The child twirled with the stick, the softly colored pastel ribbons on the end flowing and winding on the air. Her blonde curls bounced and flowed over her back, bright against the electric blue cloak around her tiny shoulders.
The sun cast long ebony shadows on the ground as the Keep began to awaken.
Colored awnings were unwound, bright tapestries and other merchants' goods were uncovered and proudly displayed.
The little girl shrieked with glee as she spun and danced with the toy from her father's store, observed from a short distance by the ambassador.
A man came out of one of the small shop doors, and moved to take the toy away from her.
"No, daddy, no!" shrieked the child in indignation.
Daddy.
Father.
Torio Claven's grey eyes went hard and cold, and despite the sun on her black cloak, she shivered.
"No, daddy, no!" shrieked the thin waiflike girl, as her father tore the doll from her hands and tore it in half, throwing the dull, tattered remains out the open window. As his burning black eyes bore into her, she knew she should have remained silent. Her father's straggly, dirt colored hair was matted with sweat which ran down the crags of his face into the red mottled week old beard.
"What'd I tell ya?!" he shouted at her, looming. "Useless as tits on a bull, jus' like yer corpse of a mother!"
He smelled of ale; not the well brewed kind from the taverns, but the greenish tinged kind found in backyard distilleries that reeked and oozed from the pores. Brown, black and yellow stains dotted the front of his nearly buttonless dingy grey shirt. Grey was so ugly. The ugliest color ever, she thought.
Spittle flew from his mouth as his voice grew ever louder, the words slightly slurred.
"Did I tell ya ta do somethin'? Did ya do it? Stupid little wench!"
She shut her eyes and cringed as she saw him raise his hand, knowing what was to come. Why, oh why couldnt she do anything right? She tried but she just couldnt manage to please him.
She landed hard in the corner and curled into a ball.
"I shoulda killed ya when ya was born! I done tol' her I dint want no worthless girl!"
She was yanked up by her auburn hair and dragged to the back door. The shapes and colors on the dirty worn wooden floor moving by, reminding her of all the times she had stared at them as he beat her. She saw familliar patterns and images, hoping maybe this was the day they would leap from the floorboards by magic to save her.
She heard her cranberry colored dress tear as she crashed with a grunt onto the hard ground outside, a rock embedding itself in her thigh.

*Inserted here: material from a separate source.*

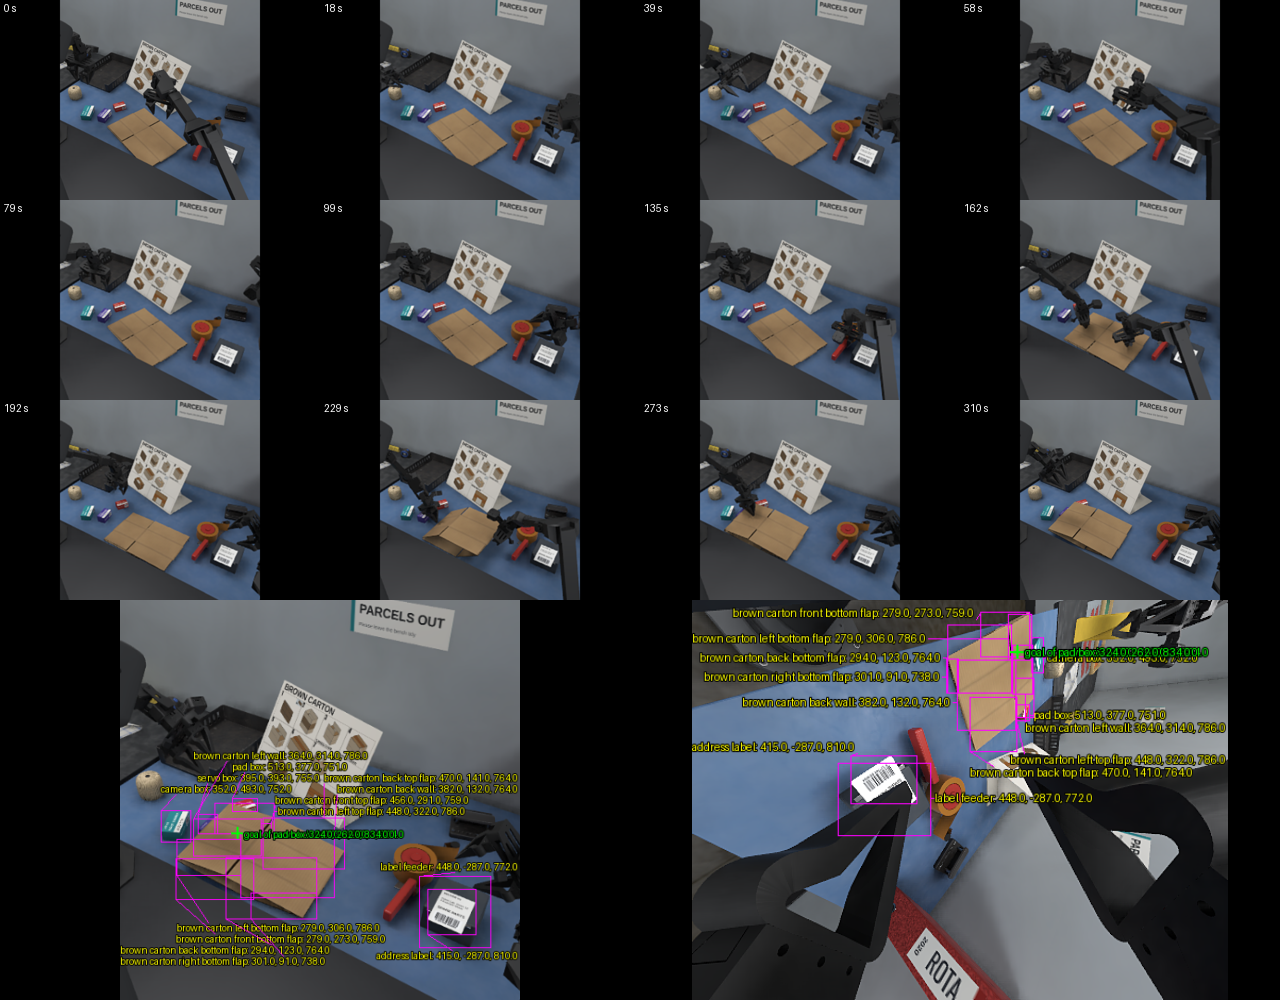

She bit down on her lip to avoid having him hear the sound of her sobs, which would anger him even more.
The door slammed mercifully without so much as an expletive from him.
The broken doll lay where it had fallen in the thorn bushes, and her arms came out of them scratched and bleeding but she didnt care.
Crawling into the tiny space between the ramshackle house and the rock wall, the bruised and bleeding child held tight to her treasure.
As she always did, she began to hum a soft lullaby. A dirty blanket was pulled out, a thin blanket of patches of pastel colors, the gilt edges barely visible through the filth. She wrapped up the doll and herself and rocked it like a mother with a beloved infant.
"Dont cry, Victoria. I am your goddess. I will save you. I will change you into something beautiful. Yes, I will do that because I love you."
She hummed softly in between the words she no longer remembered, cradling the remains of the doll in her torn arms.
"I know! Your daddy always wanted a boy. A boy is good, a girl is bad. We will make you into a boy, Victoria, and daddy wont be mad at you anymore. Sleep now, Victoria, sleep."
The child lay the doll carefully down beside her and curled up.
Sleep, Victoria, sleep.
Sleep, Tori, sleep.
Sleep, Torio, sleep.
The ambassador threw a gold piece down on the counter and yanked the beribboned stick from the man's hand with an icy glare.
Outside, she thrust it at the delighted child who squealed with glee, then fled from the marketplace.
"Oh, my how classy," drawled the elven wizard disdainfully, standing beside his Knight-Captain, witnessing the strange interaction. "The Luskan harpy has taken to corrupting the children."
He was taken aback, his blue eyes wide with bewilderment when his friend turned to him sharply, her eyes on fire and her voice a low growl.
"Sand, dont you ever, ever let me hear you say such a thing about her again."
In a rare occurence, the elf was rendered speechless as he watched Knight Captain Suki stride purposefully away.